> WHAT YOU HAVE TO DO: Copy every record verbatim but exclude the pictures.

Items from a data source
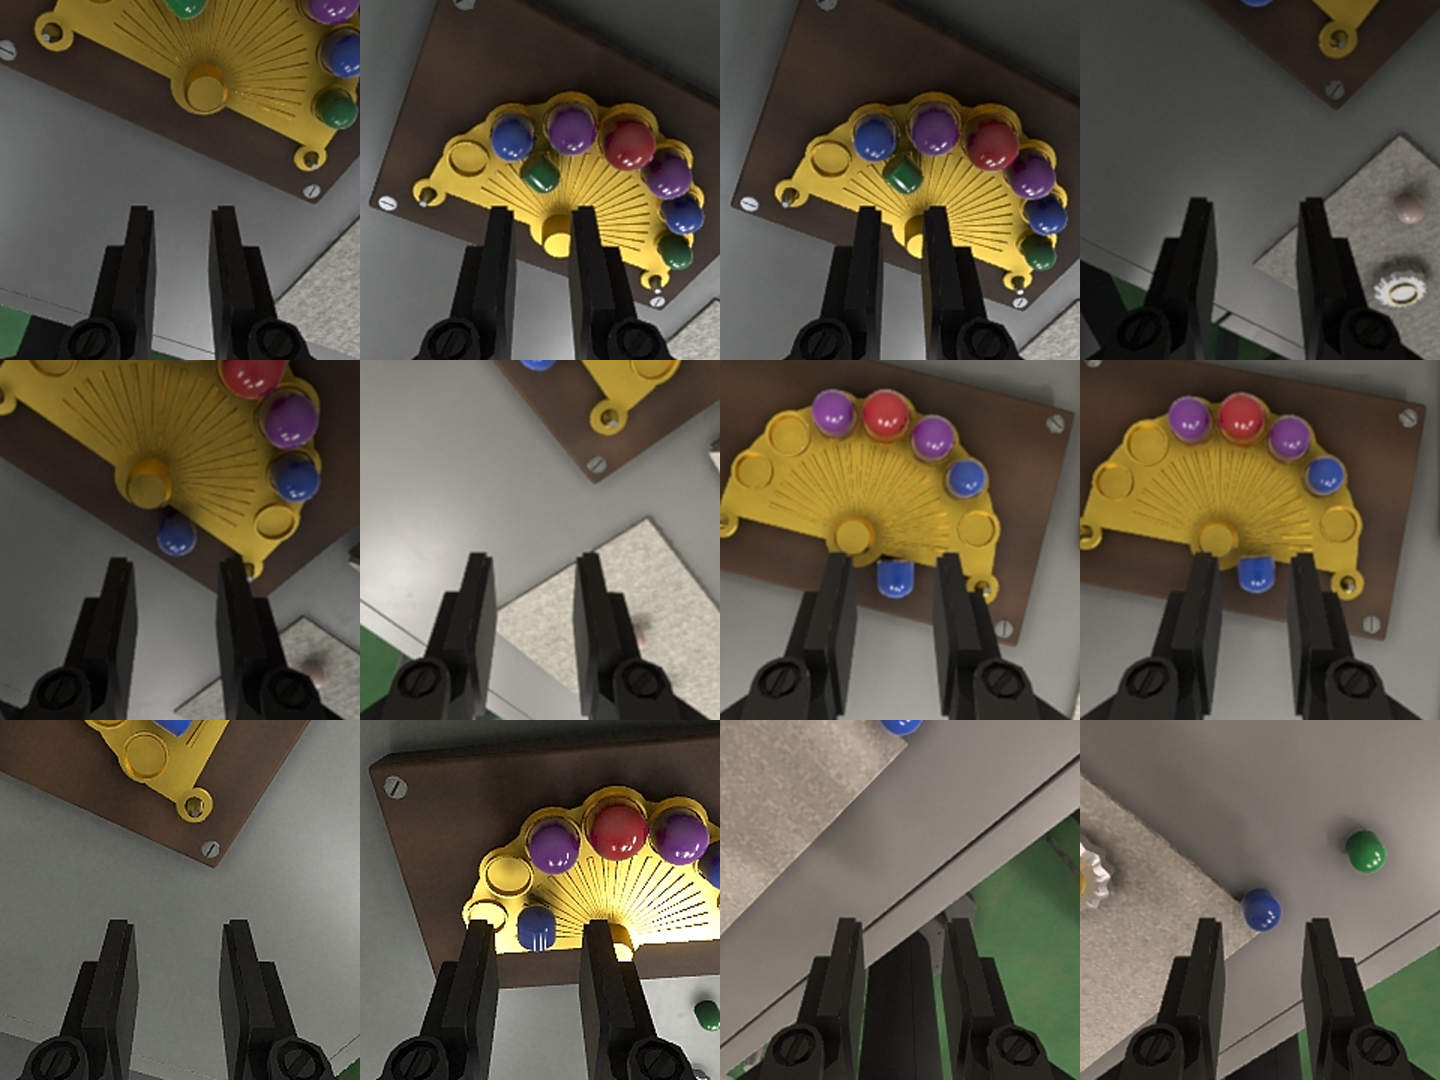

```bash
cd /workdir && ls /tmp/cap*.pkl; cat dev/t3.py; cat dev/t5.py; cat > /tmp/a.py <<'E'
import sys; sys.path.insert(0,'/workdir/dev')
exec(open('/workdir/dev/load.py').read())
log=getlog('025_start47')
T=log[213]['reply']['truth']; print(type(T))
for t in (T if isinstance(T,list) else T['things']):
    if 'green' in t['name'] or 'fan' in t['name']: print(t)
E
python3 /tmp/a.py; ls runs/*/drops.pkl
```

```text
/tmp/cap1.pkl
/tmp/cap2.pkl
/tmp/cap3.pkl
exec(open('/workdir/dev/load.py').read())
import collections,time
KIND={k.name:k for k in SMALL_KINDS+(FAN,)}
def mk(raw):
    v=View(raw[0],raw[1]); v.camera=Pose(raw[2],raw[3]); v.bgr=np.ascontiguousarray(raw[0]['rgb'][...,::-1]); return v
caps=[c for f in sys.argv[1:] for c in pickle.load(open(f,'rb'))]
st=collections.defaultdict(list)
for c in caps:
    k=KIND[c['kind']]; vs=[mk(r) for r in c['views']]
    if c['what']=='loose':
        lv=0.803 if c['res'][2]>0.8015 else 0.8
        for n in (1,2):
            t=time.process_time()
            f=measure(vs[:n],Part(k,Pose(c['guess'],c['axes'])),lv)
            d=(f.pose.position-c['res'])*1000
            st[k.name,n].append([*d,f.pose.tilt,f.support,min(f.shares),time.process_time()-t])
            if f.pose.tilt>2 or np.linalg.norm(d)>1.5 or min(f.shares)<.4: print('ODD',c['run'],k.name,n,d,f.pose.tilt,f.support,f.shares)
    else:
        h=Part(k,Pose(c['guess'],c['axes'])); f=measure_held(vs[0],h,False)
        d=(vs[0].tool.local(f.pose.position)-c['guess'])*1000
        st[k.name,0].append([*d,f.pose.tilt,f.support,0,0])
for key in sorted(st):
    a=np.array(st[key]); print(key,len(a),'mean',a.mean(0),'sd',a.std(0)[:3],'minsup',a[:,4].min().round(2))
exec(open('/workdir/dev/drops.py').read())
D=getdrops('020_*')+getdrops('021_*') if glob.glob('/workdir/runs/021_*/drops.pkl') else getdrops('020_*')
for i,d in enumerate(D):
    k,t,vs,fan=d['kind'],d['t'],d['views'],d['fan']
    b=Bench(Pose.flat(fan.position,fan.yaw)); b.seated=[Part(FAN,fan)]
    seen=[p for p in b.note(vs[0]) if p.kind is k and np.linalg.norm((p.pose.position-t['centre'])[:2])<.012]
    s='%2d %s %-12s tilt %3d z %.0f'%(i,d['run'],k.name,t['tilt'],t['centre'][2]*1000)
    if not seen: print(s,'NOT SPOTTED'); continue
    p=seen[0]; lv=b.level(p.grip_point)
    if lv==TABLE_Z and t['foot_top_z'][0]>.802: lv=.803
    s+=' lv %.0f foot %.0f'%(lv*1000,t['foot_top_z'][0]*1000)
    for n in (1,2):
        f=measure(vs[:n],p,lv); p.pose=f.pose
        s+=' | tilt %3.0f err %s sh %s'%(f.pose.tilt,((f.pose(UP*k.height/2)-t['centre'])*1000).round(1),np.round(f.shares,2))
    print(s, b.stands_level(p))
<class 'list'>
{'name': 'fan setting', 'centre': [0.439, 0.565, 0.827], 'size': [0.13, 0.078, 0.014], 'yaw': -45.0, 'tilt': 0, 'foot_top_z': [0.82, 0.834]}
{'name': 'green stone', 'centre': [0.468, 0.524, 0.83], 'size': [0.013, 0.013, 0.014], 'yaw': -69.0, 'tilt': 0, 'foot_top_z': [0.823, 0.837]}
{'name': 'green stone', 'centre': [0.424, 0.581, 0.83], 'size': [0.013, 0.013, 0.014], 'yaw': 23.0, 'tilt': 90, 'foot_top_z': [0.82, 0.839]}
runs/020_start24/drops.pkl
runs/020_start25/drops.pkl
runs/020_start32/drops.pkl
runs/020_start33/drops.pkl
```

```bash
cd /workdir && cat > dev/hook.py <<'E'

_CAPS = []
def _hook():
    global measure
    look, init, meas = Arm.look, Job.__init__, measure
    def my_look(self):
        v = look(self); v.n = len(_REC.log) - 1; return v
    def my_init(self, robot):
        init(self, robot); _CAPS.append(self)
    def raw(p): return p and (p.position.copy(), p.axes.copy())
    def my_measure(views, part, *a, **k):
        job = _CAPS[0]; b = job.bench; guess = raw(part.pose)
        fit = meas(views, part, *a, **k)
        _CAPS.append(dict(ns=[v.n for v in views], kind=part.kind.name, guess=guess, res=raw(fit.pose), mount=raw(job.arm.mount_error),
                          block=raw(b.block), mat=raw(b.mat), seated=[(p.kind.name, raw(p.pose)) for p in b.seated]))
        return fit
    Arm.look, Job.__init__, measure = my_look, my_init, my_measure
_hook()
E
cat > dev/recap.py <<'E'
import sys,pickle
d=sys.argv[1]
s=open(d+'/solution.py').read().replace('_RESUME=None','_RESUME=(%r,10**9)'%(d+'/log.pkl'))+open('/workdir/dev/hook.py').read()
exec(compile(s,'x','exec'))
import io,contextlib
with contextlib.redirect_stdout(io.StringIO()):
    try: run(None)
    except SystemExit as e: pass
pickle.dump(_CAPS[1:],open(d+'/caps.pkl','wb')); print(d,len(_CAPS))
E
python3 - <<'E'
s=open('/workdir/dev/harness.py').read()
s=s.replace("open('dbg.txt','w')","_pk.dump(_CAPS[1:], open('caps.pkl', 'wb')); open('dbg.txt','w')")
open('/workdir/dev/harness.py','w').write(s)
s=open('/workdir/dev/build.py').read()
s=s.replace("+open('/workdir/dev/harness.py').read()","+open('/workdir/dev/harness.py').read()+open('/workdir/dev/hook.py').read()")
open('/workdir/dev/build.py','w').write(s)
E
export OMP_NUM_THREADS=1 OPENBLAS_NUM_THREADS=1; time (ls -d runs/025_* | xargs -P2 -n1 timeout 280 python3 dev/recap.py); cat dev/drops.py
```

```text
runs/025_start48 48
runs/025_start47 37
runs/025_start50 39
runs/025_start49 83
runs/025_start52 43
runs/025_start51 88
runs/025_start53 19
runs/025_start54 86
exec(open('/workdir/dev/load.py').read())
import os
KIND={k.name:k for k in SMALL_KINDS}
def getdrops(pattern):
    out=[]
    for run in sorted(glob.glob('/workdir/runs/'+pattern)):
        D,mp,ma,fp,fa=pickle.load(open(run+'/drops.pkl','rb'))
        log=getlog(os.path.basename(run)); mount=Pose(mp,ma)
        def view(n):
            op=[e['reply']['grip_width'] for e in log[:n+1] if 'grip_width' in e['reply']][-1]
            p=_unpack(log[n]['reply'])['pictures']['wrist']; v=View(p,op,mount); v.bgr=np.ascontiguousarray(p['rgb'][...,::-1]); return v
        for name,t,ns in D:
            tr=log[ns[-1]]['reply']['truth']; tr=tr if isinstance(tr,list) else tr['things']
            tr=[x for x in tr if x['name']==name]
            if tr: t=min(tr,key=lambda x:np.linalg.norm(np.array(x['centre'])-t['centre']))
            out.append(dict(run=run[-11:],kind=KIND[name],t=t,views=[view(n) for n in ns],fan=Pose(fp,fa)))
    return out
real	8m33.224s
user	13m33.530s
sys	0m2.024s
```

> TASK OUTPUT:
```bash
cd /workdir && ls /tmp/cap*.pkl; cat dev/t3.py; cat dev/t5.py; cat > /tmp/a.py <<'E'
import sys; sys.path.insert(0,'/workdir/dev')
exec(open('/workdir/dev/load.py').read())
log=getlog('025_start47')
T=log[213]['reply']['truth']; print(type(T))
for t in (T if isinstance(T,list) else T['things']):
    if 'green' in t['name'] or 'fan' in t['name']: print(t)
E
python3 /tmp/a.py; ls runs/*/drops.pkl
```

```text
/tmp/cap1.pkl
/tmp/cap2.pkl
/tmp/cap3.pkl
exec(open('/workdir/dev/load.py').read())
import collections,time
KIND={k.name:k for k in SMALL_KINDS+(FAN,)}
def mk(raw):
    v=View(raw[0],raw[1]); v.camera=Pose(raw[2],raw[3]); v.bgr=np.ascontiguousarray(raw[0]['rgb'][...,::-1]); return v
caps=[c for f in sys.argv[1:] for c in pickle.load(open(f,'rb'))]
st=collections.defaultdict(list)
for c in caps:
    k=KIND[c['kind']]; vs=[mk(r) for r in c['views']]
    if c['what']=='loose':
        lv=0.803 if c['res'][2]>0.8015 else 0.8
        for n in (1,2):
            t=time.process_time()
            f=measure(vs[:n],Part(k,Pose(c['guess'],c['axes'])),lv)
            d=(f.pose.position-c['res'])*1000
            st[k.name,n].append([*d,f.pose.tilt,f.support,min(f.shares),time.process_time()-t])
            if f.pose.tilt>2 or np.linalg.norm(d)>1.5 or min(f.shares)<.4: print('ODD',c['run'],k.name,n,d,f.pose.tilt,f.support,f.shares)
    else:
        h=Part(k,Pose(c['guess'],c['axes'])); f=measure_held(vs[0],h,False)
        d=(vs[0].tool.local(f.pose.position)-c['guess'])*1000
        st[k.name,0].append([*d,f.pose.tilt,f.support,0,0])
for key in sorted(st):
    a=np.array(st[key]); print(key,len(a),'mean',a.mean(0),'sd',a.std(0)[:3],'minsup',a[:,4].min().round(2))
exec(open('/workdir/dev/drops.py').read())
D=getdrops('020_*')+getdrops('021_*') if glob.glob('/workdir/runs/021_*/drops.pkl') else getdrops('020_*')
for i,d in enumerate(D):
    k,t,vs,fan=d['kind'],d['t'],d['views'],d['fan']
    b=Bench(Pose.flat(fan.position,fan.yaw)); b.seated=[Part(FAN,fan)]
    seen=[p for p in b.note(vs[0]) if p.kind is k and np.linalg.norm((p.pose.position-t['centre'])[:2])<.012]
    s='%2d %s %-12s tilt %3d z %.0f'%(i,d['run'],k.name,t['tilt'],t['centre'][2]*1000)
    if not seen: print(s,'NOT SPOTTED'); continue
    p=seen[0]; lv=b.level(p.grip_point)
    if lv==TABLE_Z and t['foot_top_z'][0]>.802: lv=.803
    s+=' lv %.0f foot %.0f'%(lv*1000,t['foot_top_z'][0]*1000)
    for n in (1,2):
        f=measure(vs[:n],p,lv); p.pose=f.pose
        s+=' | tilt %3.0f err %s sh %s'%(f.pose.tilt,((f.pose(UP*k.height/2)-t['centre'])*1000).round(1),np.round(f.shares,2))
    print(s, b.stands_level(p))
<class 'list'>
{'name': 'fan setting', 'centre': [0.439, 0.565, 0.827], 'size': [0.13, 0.078, 0.014], 'yaw': -45.0, 'tilt': 0, 'foot_top_z': [0.82, 0.834]}
{'name': 'green stone', 'centre': [0.468, 0.524, 0.83], 'size': [0.013, 0.013, 0.014], 'yaw': -69.0, 'tilt': 0, 'foot_top_z': [0.823, 0.837]}
{'name': 'green stone', 'centre': [0.424, 0.581, 0.83], 'size': [0.013, 0.013, 0.014], 'yaw': 23.0, 'tilt': 90, 'foot_top_z': [0.82, 0.839]}
runs/020_start24/drops.pkl
runs/020_start25/drops.pkl
runs/020_start32/drops.pkl
runs/020_start33/drops.pkl
```

```bash
cd /workdir && cat > dev/hook.py <<'E'

_CAPS = []
def _hook():
    global measure
    look, init, meas = Arm.look, Job.__init__, measure
    def my_look(self):
        v = look(self); v.n = len(_REC.log) - 1; return v
    def my_init(self, robot):
        init(self, robot); _CAPS.append(self)
    def raw(p): return p and (p.position.copy(), p.axes.copy())
    def my_measure(views, part, *a, **k):
        job = _CAPS[0]; b = job.bench; guess = raw(part.pose)
        fit = meas(views, part, *a, **k)
        _CAPS.append(dict(ns=[v.n for v in views], kind=part.kind.name, guess=guess, res=raw(fit.pose), mount=raw(job.arm.mount_error),
                          block=raw(b.block), mat=raw(b.mat), seated=[(p.kind.name, raw(p.pose)) for p in b.seated]))
        return fit
    Arm.look, Job.__init__, measure = my_look, my_init, my_measure
_hook()
E
cat > dev/recap.py <<'E'
import sys,pickle
d=sys.argv[1]
s=open(d+'/solution.py').read().replace('_RESUME=None','_RESUME=(%r,10**9)'%(d+'/log.pkl'))+open('/workdir/dev/hook.py').read()
exec(compile(s,'x','exec'))
import io,contextlib
with contextlib.redirect_stdout(io.StringIO()):
    try: run(None)
    except SystemExit as e: pass
pickle.dump(_CAPS[1:],open(d+'/caps.pkl','wb')); print(d,len(_CAPS))
E
python3 - <<'E'
s=open('/workdir/dev/harness.py').read()
s=s.replace("open('dbg.txt','w')","_pk.dump(_CAPS[1:], open('caps.pkl', 'wb')); open('dbg.txt','w')")
open('/workdir/dev/harness.py','w').write(s)
s=open('/workdir/dev/build.py').read()
s=s.replace("+open('/workdir/dev/harness.py').read()","+open('/workdir/dev/harness.py').read()+open('/workdir/dev/hook.py').read()")
open('/workdir/dev/build.py','w').write(s)
E
export OMP_NUM_THREADS=1 OPENBLAS_NUM_THREADS=1; time (ls -d runs/025_* | xargs -P2 -n1 timeout 280 python3 dev/recap.py); cat dev/drops.py
```

```text
runs/025_start48 48
runs/025_start47 37
runs/025_start50 39
runs/025_start49 83
runs/025_start52 43
runs/025_start51 88
runs/025_start53 19
runs/025_start54 86
exec(open('/workdir/dev/load.py').read())
import os
KIND={k.name:k for k in SMALL_KINDS}
def getdrops(pattern):
    out=[]
    for run in sorted(glob.glob('/workdir/runs/'+pattern)):
        D,mp,ma,fp,fa=pickle.load(open(run+'/drops.pkl','rb'))
        log=getlog(os.path.basename(run)); mount=Pose(mp,ma)
        def view(n):
            op=[e['reply']['grip_width'] for e in log[:n+1] if 'grip_width' in e['reply']][-1]
            p=_unpack(log[n]['reply'])['pictures']['wrist']; v=View(p,op,mount); v.bgr=np.ascontiguousarray(p['rgb'][...,::-1]); return v
        for name,t,ns in D:
            tr=log[ns[-1]]['reply']['truth']; tr=tr if isinstance(tr,list) else tr['things']
            tr=[x for x in tr if x['name']==name]
            if tr: t=min(tr,key=lambda x:np.linalg.norm(np.array(x['centre'])-t['centre']))
            out.append(dict(run=run[-11:],kind=KIND[name],t=t,views=[view(n) for n in ns],fan=Pose(fp,fa)))
    return out
real	8m33.224s
user	13m33.530s
sys	0m2.024s
```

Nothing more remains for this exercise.